Un monstruo líquido
El canon del psycho-killer cinematográfico lo asentaron, desde los dos lados del Atlántico, Alfred Hitchcock con Psicosis (Psycho, 1960) y Michael Powell con su El fotógrafo del pánico (Peeping Tom, 1960). En una época en la que la influencia del psicoanálisis permeó la cinematografía occidental, estos cineastas se preguntaron por un asesino cuyo juicio se había desviado debido a traumas de infancia. El Mal podía ser, pues, explicado, se podía encerrar en la prisión para siempre, se podía viviseccionar. En los ochenta, cuando el público ya estaba acostumbrado a males mucho más truculentos, John Carpenter dirigió La noche de Halloween (Halloween, 1978), filme que inauguró el slasher norteamericano tal y como lo conocemos, y en el cual el asesino implacable empieza a tender hacia la abstracción, proponiéndose su relación con un horror inmortal como punto clave: Michael Myers siempre acaba por regresar de la muerte, a causa de algún extraño pacto con el Mal, y el rostro desencajado de Anthony Perkins es sustituido por una máscara estoica que impide la identificación personal con la amenaza. Lamentablemente, interminables años de sagas slasher apostaron por lo comercial y se olvidaron de lo sublime: innumerables entregas de las tropelías de Jason Vorhees o Freddy Krueger que ya no apuntaban hacia el terror abstracto, sino hacia la diversión adolescente.
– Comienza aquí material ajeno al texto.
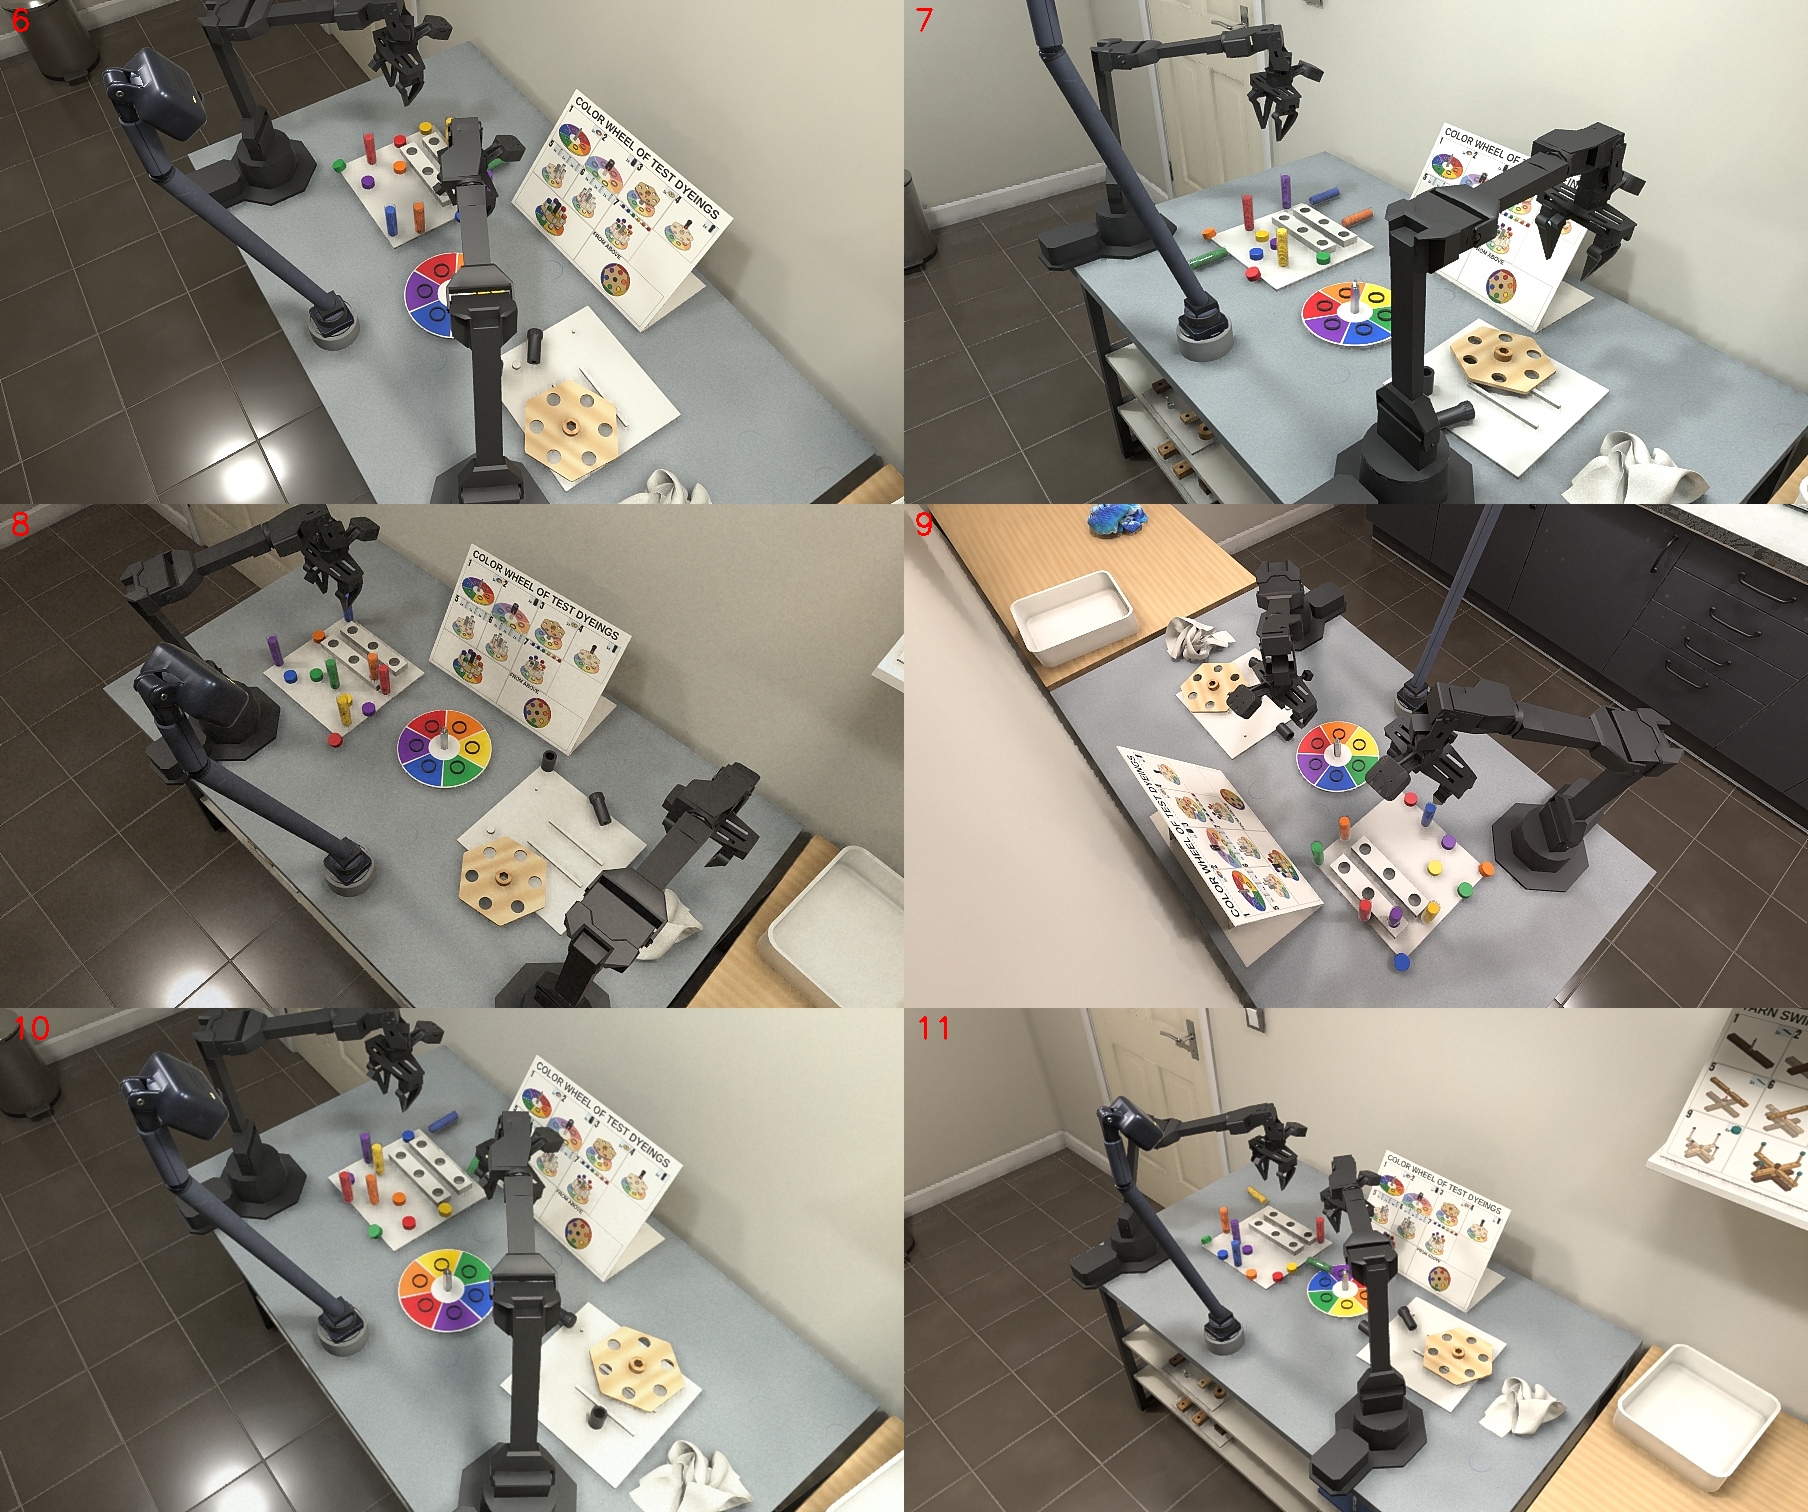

Wes Craven inauguró con su Scream: vigila quién llama (Scream, 1996) una etapa posmoderna que dura hasta el día de hoy, y en la cual los lugares comunes del género se utilizan en un juego lúdico cómico, los protagonistas saben cómo morirán, y, en fin, la mirada al abismo se sustituye por el baile metalinguístico (hablar de las notables excepciones que ha aportado la cinematografía francesa necesitaría otro artículo).
David Robert Mitchell, el responsable de It Follows (íd.; 2014), conoce bien esta tradición y ha conseguido que su filme acerca de adolescentes que huyen de una amenaza inexplicable (un monstruo multiforma que te persigue, como enfermedad venérea, después de haberte acostado con un desconocido) lleve el slasher a un terreno tanteado pero no habitualmente explorado: el de la pura abstracción. Michael Myers todavía era humano, o algo parecido, pero el monstruo atávico del filme que nos ocupa lo es todo y nada a la vez: no tiene ni historia de origen al uso (pecado tranquilizador en el que incurren numerosos filmes de terror), ni justificación de su actuación, ni siquiera intercambio verbal. Esta cosa simplemente camina tras de ti, y si te pilla, te mata. Es llevar a sus últimas consecuencias el slasher, simplificar el trauma sexual propio de todos ellos y la huida de los adolescentes para llevarlos a un terreno minimalista de pesadilla, un mundo de terror en el cual el exterior brilla por su ausencia: ni adultos, ni policía, ni escapatoria. Correr, y correr. Se trata de una simplificación que podemos comparar, salvando las distancias, con lo que hizo Jacques Tourneur por lo que a cine clásico de monstruos respecta: elidir el espectáculo para recrearse en la espera, en el cuadro vacío que sabemos que se llenará con la amenaza en cualquier momento, en una sensación de temporalidad angustiante y cíclica que aterroriza más que la peor visión monstruosa. Es, en fin, una toma de posición estimulante que consigue traer a primera línea las exploraciones contemporáneas e innovadoras que alrededor del género se han ido produciendo en los últimos años, y un punto de partida para la renovación de una de las parcelas más fascinantes y vastas del hecho cinematográfico.